The briefcase and its letters had originally been passed to General Alto Estado Mayor, who appears to have lost them for awhile. Luckily for the British, Nazi Agent Adolf Clauss heard a rumor about the letters, and as expected he told his superiors. It was when the the head of the German Secret Service, Admiral Canaris, personally inquired about them, that the brief case and letters were found again and handed over to the Germans, to be quickly photographed and returned. And the way they had almost been lost only made their contents more believable to the Germans.
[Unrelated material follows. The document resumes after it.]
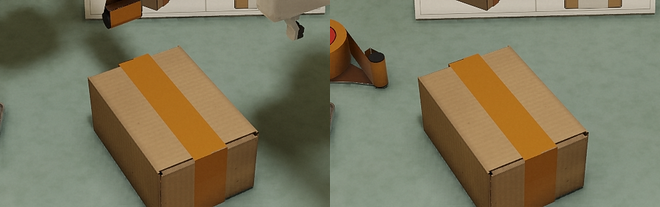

Over the next two months three German armored divisions, one from France and two from Russia, were transferred to Greece, and placed under the command of Erwin Rommel (above), the Desert Fox who had driven the British mad for two years in North Africa. A squadron of coastal patrol torpedo boats were also sent to Greece, and aircraft, and three new minefields were sown in the waters off the beaches. When Italian dictator Benito Mussolini expressed concern about the lack of troops on Sicily, he was told by General Alfred Jodl, head of the German Army, “You can forget about Sicily. We know it's Greece. “ Then on 9 July, 1943 Operation Husky landed 160,000 Allied troops on Sicily. The Germans did not accept it as the real invasion for another three days, by which time the only reinforcements they could provide was a single parachute regiment. Thirty days later the island was completely in Allied hands, at the price of less than 25,000 casualties, compared to 170,000 Axis forces killed, wounded and captured.
This story inspired the book and film “The Man Who Never Was”, but it was sixty years before the identity of the the man laying in grave 14, under the the sun of Andalusia, would be correctly identified on his tombstone. But the principles of espionage (and fly fishing) have not change since. To catch a fish, you must merely encourage the fish to do what it wants to do.
It is something the George Bush administration ought to have remembered in the spring of 2003.